Serena is deeply committed to community service and evidence informed policy.

 

 

Ken Greenberg 

Is an urban designer, teacher, writer, former Director of Urban Design and Architecture for the City of Toronto and Principal of Greenberg Consultants.

For over four decades he has played a pivotal role on public and private assignments in urban settings throughout North America and Europe, focusing on the rejuvenation of downtowns, waterfronts, neighborhoods and on campus master planning, regional growth management, and new community planning. His work sits at the intersection of urban design, architecture, landscape, mobility, social and economic development. Cities as diverse as Toronto, Hartford, Amsterdam, New York, Boston, Montréal, Ottawa, Edmonton, Calgary, St. Louis, Washington DC, Paris, Detroit, Saint Paul and San Juan Puerto Rico have benefited from his advocacy and passion for restoring the vitality, relevance and sustainability of the public realm in urban life. In each city, with each project, his strategic, consensus-building approach has led to coordinated planning and a renewed focus on urban design. He is the recipient of the 2010 American Institute of Architects Thomas Jefferson Award for Public Design Excellence and the 2014 Sustainable Buildings Canada Lifetime Achievement Award. He was selected as a Member of the Order of Canada in 2020.

 

 

Patrick Condon  

Has over 25 years of experience in sustainable urban design: first as a professional city planner and then as a teacher and researcher. Patrick started his academic career in 1985 at the University of Minnesota before moving to the University of British Columbia in 1992. After acting as the director of the landscape architecture program, he became the James Taylor Chair in Landscape and Liveable Environments. In that capacity he has worked to advance sustainable urban design in scores of jurisdictions in the US, Canada, and Australia. Patrick has also led the Sustainability by Design project by the Design Centre for Sustainability. For over 20 years, the Design Centre and James Taylor Chair worked on a variety of projects and books to contribute to healthier and more sustainable urban landscapes.

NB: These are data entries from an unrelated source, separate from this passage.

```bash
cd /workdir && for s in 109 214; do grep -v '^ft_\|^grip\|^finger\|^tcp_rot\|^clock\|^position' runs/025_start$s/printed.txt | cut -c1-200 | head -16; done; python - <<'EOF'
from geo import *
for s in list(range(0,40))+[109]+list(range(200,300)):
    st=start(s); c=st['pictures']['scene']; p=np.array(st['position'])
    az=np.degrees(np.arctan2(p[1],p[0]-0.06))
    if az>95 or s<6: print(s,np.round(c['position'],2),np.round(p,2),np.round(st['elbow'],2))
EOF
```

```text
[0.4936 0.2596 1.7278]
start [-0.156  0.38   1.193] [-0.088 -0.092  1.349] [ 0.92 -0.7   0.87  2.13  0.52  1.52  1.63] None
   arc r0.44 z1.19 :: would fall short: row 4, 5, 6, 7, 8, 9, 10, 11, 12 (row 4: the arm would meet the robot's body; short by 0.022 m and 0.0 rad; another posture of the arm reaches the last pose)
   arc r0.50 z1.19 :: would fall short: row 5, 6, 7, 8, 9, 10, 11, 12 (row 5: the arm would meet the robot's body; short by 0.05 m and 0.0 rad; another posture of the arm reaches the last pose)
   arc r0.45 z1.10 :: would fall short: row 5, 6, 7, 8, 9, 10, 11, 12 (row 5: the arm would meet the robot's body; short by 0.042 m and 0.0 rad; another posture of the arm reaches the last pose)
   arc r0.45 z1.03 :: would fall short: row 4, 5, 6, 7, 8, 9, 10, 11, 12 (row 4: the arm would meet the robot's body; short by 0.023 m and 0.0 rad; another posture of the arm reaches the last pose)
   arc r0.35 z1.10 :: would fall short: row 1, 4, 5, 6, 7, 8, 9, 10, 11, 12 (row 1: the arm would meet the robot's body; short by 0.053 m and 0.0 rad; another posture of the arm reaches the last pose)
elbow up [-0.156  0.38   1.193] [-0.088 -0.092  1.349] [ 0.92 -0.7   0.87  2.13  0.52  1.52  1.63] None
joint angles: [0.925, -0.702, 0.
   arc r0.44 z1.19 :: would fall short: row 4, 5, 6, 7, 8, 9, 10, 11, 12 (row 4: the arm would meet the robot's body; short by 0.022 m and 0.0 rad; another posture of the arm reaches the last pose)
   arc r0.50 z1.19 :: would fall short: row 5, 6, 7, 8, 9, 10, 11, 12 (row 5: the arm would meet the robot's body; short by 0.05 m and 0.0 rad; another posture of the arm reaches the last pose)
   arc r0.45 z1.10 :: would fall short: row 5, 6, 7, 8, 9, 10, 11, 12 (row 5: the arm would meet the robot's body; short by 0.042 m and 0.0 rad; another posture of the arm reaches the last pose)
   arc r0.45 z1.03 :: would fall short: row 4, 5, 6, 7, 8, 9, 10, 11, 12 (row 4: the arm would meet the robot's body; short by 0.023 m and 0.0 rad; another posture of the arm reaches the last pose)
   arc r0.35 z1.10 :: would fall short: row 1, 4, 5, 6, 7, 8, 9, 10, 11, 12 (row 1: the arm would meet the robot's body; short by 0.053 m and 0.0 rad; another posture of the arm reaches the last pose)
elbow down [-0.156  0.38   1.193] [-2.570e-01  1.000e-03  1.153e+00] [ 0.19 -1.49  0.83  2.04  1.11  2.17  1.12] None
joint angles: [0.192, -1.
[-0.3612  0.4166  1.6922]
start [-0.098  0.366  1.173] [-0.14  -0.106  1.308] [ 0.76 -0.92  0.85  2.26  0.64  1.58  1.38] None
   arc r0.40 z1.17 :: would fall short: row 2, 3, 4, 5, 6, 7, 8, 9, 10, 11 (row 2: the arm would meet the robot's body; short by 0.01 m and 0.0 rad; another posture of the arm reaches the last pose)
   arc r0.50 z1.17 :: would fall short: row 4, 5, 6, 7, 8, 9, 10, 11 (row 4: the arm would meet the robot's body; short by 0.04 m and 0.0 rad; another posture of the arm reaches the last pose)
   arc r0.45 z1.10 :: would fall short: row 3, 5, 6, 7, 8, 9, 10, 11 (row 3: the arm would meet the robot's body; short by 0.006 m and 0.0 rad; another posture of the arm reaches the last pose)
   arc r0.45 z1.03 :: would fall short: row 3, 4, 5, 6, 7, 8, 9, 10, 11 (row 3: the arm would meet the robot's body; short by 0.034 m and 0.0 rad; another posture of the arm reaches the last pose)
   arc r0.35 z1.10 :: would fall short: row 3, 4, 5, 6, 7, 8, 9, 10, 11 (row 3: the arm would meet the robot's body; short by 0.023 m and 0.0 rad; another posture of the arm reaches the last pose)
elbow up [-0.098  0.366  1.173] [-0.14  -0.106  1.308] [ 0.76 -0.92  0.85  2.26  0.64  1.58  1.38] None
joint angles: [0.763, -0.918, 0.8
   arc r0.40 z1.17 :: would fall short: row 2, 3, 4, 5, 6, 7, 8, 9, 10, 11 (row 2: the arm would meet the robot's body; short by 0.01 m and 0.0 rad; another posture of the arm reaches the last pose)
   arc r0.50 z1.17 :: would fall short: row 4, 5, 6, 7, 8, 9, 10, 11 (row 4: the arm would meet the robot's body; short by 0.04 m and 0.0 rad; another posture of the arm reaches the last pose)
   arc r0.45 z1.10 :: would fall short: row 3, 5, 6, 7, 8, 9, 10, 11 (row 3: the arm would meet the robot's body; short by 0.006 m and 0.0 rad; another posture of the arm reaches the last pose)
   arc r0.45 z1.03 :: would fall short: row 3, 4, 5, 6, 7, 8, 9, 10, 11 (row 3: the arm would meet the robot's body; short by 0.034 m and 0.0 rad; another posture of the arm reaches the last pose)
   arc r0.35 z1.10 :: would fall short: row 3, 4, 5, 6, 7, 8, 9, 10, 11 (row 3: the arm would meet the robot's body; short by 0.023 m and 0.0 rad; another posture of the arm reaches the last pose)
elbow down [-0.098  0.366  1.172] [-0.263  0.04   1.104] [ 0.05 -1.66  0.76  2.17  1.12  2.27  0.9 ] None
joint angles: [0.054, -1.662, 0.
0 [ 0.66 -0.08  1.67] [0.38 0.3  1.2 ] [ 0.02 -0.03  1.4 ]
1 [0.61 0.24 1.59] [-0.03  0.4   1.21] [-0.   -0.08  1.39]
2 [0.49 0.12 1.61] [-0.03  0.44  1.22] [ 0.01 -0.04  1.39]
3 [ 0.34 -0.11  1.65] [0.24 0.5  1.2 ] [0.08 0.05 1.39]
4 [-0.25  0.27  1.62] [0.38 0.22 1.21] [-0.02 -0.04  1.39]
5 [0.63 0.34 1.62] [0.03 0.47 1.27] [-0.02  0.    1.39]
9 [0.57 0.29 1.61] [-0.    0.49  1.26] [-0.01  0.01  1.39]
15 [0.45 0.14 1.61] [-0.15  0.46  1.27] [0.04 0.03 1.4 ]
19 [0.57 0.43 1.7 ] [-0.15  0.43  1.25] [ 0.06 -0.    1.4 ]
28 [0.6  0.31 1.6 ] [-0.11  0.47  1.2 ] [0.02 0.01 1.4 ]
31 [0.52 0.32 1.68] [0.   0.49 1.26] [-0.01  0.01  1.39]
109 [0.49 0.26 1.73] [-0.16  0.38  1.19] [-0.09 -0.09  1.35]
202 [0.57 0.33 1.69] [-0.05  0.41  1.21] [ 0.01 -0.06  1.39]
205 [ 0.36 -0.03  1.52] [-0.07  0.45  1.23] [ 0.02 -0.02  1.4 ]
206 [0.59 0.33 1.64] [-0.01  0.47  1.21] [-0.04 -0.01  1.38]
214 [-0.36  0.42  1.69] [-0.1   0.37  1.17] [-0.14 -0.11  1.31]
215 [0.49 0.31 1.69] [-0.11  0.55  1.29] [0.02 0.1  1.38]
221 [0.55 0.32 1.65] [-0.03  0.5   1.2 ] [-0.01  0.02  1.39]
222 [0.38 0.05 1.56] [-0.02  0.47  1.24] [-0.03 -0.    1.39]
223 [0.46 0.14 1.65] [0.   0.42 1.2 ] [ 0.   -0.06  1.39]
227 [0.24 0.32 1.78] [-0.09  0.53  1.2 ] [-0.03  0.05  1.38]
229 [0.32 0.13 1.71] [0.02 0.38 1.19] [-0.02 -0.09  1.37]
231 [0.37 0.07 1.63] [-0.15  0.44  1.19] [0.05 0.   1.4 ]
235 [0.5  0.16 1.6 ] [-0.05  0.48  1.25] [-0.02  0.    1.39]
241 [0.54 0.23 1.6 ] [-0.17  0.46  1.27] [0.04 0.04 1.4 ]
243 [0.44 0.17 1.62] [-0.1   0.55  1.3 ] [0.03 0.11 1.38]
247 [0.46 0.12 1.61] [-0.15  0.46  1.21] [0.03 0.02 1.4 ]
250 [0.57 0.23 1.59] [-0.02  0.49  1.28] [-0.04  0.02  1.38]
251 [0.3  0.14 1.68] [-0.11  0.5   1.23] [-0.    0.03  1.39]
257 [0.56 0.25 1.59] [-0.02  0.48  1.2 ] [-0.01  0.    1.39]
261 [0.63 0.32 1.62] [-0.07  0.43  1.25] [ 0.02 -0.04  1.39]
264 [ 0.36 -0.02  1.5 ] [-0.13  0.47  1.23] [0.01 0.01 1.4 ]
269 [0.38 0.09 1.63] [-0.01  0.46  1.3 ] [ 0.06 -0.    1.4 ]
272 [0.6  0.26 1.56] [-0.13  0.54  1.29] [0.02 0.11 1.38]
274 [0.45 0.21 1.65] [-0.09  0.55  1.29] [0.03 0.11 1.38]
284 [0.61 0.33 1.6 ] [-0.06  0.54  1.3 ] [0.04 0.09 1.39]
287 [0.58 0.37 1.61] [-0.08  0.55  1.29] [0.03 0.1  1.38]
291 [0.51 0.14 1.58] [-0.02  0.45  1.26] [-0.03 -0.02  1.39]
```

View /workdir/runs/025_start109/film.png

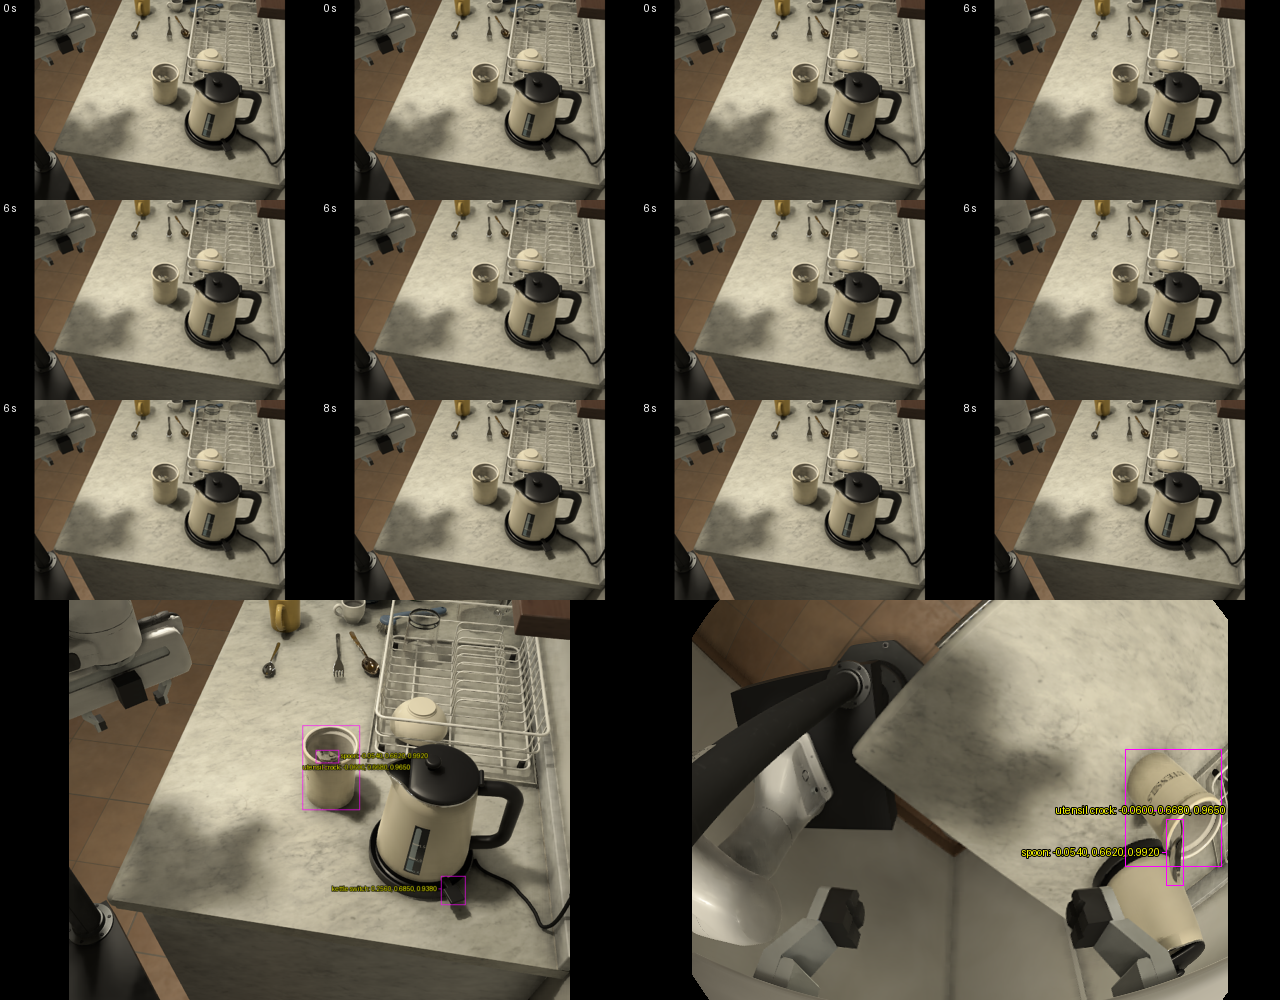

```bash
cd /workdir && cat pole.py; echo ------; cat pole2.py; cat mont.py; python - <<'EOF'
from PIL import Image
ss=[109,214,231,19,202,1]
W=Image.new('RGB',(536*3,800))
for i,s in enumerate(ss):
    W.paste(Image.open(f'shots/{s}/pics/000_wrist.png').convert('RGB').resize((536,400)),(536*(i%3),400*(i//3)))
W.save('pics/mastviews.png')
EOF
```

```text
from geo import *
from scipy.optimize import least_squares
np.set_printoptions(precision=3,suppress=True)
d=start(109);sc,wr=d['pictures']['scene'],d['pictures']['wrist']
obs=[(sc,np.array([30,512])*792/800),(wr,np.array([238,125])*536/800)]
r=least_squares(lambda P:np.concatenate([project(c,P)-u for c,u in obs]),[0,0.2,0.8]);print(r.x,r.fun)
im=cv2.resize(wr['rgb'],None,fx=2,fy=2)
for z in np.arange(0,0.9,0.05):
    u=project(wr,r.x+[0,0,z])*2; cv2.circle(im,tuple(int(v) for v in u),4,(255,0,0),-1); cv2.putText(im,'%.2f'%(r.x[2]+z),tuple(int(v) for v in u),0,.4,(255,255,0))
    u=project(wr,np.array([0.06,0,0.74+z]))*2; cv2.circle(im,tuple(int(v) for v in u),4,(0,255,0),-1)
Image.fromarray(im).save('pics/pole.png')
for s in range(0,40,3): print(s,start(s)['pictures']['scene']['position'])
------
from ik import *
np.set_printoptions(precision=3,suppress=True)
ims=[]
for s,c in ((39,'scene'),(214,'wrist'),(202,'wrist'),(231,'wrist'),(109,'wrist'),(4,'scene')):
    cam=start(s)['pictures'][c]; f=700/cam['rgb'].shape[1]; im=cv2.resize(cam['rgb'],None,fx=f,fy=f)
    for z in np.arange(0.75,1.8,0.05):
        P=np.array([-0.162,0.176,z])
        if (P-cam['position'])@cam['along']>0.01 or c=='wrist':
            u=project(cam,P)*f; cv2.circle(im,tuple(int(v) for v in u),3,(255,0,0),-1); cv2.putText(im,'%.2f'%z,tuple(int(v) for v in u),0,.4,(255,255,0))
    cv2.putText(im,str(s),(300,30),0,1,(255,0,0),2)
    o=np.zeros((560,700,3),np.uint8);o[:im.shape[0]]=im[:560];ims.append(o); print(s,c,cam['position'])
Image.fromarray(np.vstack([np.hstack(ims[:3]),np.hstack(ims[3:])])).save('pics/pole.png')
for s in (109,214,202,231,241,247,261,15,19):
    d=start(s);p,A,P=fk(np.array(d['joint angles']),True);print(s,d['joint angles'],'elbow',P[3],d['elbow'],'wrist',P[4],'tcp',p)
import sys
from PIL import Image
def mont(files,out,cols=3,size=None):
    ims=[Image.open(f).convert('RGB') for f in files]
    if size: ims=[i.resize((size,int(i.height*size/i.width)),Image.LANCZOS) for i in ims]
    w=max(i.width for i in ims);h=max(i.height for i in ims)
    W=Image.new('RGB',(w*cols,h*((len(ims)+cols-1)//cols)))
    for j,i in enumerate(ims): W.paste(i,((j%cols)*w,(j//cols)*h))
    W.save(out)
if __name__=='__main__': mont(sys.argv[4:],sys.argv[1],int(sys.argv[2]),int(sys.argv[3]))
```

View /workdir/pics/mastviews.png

Recognizing the need for collaboration as a fundamental part of designing sustainable communities, Patrick has pioneered public engagement methods. He has successfully focused attention on how to make systemic change in the way cities are built and operated, notably in his East Clayton project in Surrey, BC. More recently, he and his research partners collaborated with the City of North Vancouver to produce a 100-year plan to make the city carbon-neutral by 2107. Patrick and his partners received the Canadian Institute of Planners Award for Planning Excellence and the BC Union of Municipalities Award of Excellence for this work.

Elina Eskelä 

As a planner at the Helsinki City Executive Office, Elina coordinates and develops housing policy in Helsinki, Finland, ensuring mixed tenure development in the neighbourhoods. As Helsinki strives to hold its position as a textbook example in Europe of how to prevent segregation, Elina is also planning suburban renewal projects, enabling equality and wellbeing in all districts. She also works with projects aiming at innovative housing solutions and diversifying housing in apartment buildings.

Elina holds a PhD in Urban Geography from University of Helsinki. Her research has focused on housing preferences of skilled migrants and social aspects of housing. Elina was Chair of the Finnish Society of Urban Planning (2017-19).